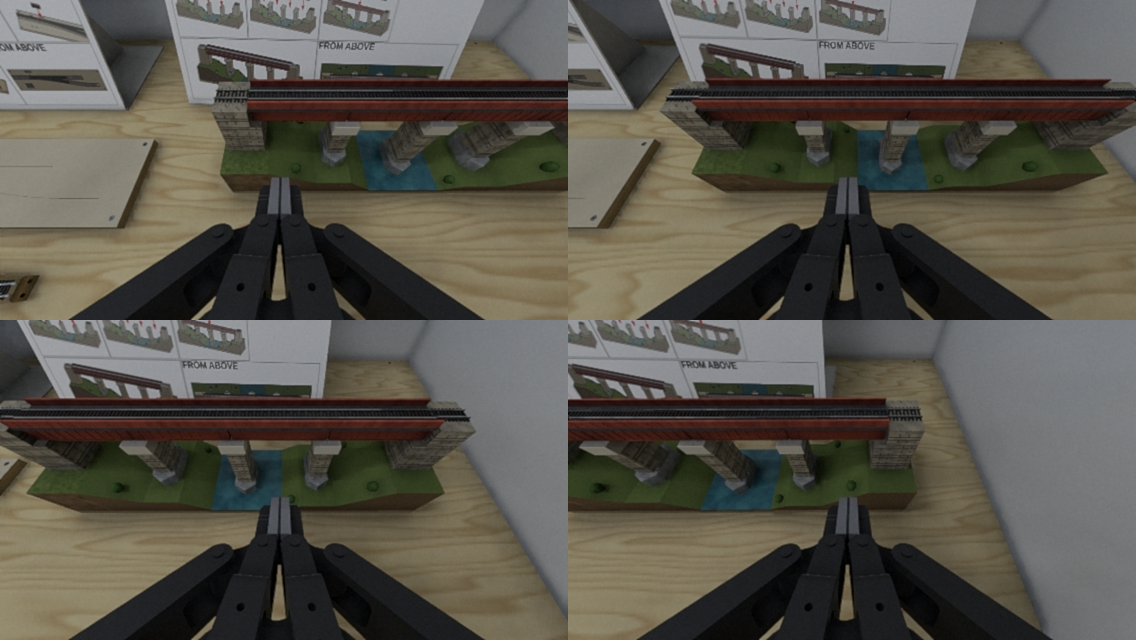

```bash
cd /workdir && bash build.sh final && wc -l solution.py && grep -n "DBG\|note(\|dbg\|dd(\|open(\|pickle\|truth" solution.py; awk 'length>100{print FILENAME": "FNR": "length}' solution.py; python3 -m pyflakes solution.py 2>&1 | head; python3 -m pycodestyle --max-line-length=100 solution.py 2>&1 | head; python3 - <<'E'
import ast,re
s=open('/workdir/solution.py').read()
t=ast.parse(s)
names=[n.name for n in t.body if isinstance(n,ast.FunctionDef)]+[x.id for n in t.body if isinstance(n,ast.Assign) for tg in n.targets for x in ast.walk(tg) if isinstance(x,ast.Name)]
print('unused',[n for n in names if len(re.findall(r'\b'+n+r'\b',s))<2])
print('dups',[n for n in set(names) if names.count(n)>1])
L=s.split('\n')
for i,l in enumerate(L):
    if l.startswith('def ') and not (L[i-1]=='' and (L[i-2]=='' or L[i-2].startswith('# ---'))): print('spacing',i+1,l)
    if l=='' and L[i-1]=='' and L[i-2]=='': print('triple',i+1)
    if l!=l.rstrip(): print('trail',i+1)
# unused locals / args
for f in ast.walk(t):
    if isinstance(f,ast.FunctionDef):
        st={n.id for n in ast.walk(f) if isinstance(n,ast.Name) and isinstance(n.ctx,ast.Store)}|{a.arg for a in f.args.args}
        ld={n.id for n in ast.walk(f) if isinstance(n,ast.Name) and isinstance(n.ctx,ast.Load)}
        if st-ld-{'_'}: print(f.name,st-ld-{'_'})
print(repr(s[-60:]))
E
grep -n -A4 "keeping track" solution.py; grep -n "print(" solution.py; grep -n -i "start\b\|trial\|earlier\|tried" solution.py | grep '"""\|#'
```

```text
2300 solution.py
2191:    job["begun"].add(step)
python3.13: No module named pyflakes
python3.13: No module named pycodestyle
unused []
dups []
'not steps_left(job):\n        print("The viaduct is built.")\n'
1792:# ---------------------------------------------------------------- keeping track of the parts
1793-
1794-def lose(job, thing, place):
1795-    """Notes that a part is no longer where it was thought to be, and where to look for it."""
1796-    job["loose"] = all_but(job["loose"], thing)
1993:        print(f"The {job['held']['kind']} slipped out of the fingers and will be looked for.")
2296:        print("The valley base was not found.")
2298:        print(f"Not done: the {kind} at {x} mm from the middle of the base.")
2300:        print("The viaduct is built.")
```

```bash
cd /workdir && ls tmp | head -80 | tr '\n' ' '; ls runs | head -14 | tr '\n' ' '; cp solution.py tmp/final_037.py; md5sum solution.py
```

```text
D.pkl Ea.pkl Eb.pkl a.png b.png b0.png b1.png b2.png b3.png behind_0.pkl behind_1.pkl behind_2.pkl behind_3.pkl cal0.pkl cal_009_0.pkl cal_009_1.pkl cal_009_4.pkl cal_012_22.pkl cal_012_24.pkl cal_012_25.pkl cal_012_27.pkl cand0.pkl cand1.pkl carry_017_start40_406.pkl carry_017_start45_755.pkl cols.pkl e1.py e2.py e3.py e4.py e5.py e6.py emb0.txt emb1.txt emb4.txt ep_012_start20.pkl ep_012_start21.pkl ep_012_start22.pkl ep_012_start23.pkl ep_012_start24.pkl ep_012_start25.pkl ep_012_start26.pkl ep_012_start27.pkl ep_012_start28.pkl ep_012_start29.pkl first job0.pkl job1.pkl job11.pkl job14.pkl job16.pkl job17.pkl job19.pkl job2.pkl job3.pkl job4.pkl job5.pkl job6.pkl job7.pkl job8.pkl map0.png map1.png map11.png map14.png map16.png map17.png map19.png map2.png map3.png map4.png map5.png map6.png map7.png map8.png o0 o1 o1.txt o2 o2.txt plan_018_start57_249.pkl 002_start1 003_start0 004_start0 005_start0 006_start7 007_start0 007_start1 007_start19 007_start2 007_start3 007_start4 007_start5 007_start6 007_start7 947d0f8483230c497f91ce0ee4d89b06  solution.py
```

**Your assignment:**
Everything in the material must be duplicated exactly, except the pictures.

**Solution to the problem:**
```bash
cd /workdir && bash build.sh final && wc -l solution.py && grep -n "DBG\|note(\|dbg\|dd(\|open(\|pickle\|truth" solution.py; awk 'length>100{print FILENAME": "FNR": "length}' solution.py; python3 -m pyflakes solution.py 2>&1 | head; python3 -m pycodestyle --max-line-length=100 solution.py 2>&1 | head; python3 - <<'E'
import ast,re
s=open('/workdir/solution.py').read()
t=ast.parse(s)
names=[n.name for n in t.body if isinstance(n,ast.FunctionDef)]+[x.id for n in t.body if isinstance(n,ast.Assign) for tg in n.targets for x in ast.walk(tg) if isinstance(x,ast.Name)]
print('unused',[n for n in names if len(re.findall(r'\b'+n+r'\b',s))<2])
print('dups',[n for n in set(names) if names.count(n)>1])
L=s.split('\n')
for i,l in enumerate(L):
    if l.startswith('def ') and not (L[i-1]=='' and (L[i-2]=='' or L[i-2].startswith('# ---'))): print('spacing',i+1,l)
    if l=='' and L[i-1]=='' and L[i-2]=='': print('triple',i+1)
    if l!=l.rstrip(): print('trail',i+1)
# unused locals / args
for f in ast.walk(t):
    if isinstance(f,ast.FunctionDef):
        st={n.id for n in ast.walk(f) if isinstance(n,ast.Name) and isinstance(n.ctx,ast.Store)}|{a.arg for a in f.args.args}
        ld={n.id for n in ast.walk(f) if isinstance(n,ast.Name) and isinstance(n.ctx,ast.Load)}
        if st-ld-{'_'}: print(f.name,st-ld-{'_'})
print(repr(s[-60:]))
E
grep -n -A4 "keeping track" solution.py; grep -n "print(" solution.py; grep -n -i "start\b\|trial\|earlier\|tried" solution.py | grep '"""\|#'
```

```text
2300 solution.py
2191:    job["begun"].add(step)
python3.13: No module named pyflakes
python3.13: No module named pycodestyle
unused []
dups []
'not steps_left(job):\n        print("The viaduct is built.")\n'
1792:# ---------------------------------------------------------------- keeping track of the parts
1793-
1794-def lose(job, thing, place):
1795-    """Notes that a part is no longer where it was thought to be, and where to look for it."""
1796-    job["loose"] = all_but(job["loose"], thing)
1993:        print(f"The {job['held']['kind']} slipped out of the fingers and will be looked for.")
2296:        print("The valley base was not found.")
2298:        print(f"Not done: the {kind} at {x} mm from the middle of the base.")
2300:        print("The viaduct is built.")
```

```bash
cd /workdir && ls tmp | head -80 | tr '\n' ' '; ls runs | head -14 | tr '\n' ' '; cp solution.py tmp/final_037.py; md5sum solution.py
```

```text
D.pkl Ea.pkl Eb.pkl a.png b.png b0.png b1.png b2.png b3.png behind_0.pkl behind_1.pkl behind_2.pkl behind_3.pkl cal0.pkl cal_009_0.pkl cal_009_1.pkl cal_009_4.pkl cal_012_22.pkl cal_012_24.pkl cal_012_25.pkl cal_012_27.pkl cand0.pkl cand1.pkl carry_017_start40_406.pkl carry_017_start45_755.pkl cols.pkl e1.py e2.py e3.py e4.py e5.py e6.py emb0.txt emb1.txt emb4.txt ep_012_start20.pkl ep_012_start21.pkl ep_012_start22.pkl ep_012_start23.pkl ep_012_start24.pkl ep_012_start25.pkl ep_012_start26.pkl ep_012_start27.pkl ep_012_start28.pkl ep_012_start29.pkl first job0.pkl job1.pkl job11.pkl job14.pkl job16.pkl job17.pkl job19.pkl job2.pkl job3.pkl job4.pkl job5.pkl job6.pkl job7.pkl job8.pkl map0.png map1.png map11.png map14.png map16.png map17.png map19.png map2.png map3.png map4.png map5.png map6.png map7.png map8.png o0 o1 o1.txt o2 o2.txt plan_018_start57_249.pkl 002_start1 003_start0 004_start0 005_start0 006_start7 007_start0 007_start1 007_start19 007_start2 007_start3 007_start4 007_start5 007_start6 007_start7 947d0f8483230c497f91ce0ee4d89b06  solution.py
```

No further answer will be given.